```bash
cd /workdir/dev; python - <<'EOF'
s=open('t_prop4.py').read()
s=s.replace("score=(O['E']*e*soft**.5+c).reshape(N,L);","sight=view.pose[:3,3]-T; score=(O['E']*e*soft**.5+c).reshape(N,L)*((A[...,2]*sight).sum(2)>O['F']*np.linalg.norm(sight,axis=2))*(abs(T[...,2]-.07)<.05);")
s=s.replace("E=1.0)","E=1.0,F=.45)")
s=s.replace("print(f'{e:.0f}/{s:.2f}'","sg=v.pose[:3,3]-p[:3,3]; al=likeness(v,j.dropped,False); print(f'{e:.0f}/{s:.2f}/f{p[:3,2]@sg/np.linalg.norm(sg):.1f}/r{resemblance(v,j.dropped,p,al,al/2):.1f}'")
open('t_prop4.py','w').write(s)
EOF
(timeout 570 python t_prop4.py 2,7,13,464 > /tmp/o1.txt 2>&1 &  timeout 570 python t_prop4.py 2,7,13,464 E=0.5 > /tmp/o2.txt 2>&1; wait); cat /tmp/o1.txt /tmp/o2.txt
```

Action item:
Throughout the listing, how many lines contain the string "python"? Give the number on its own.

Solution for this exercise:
2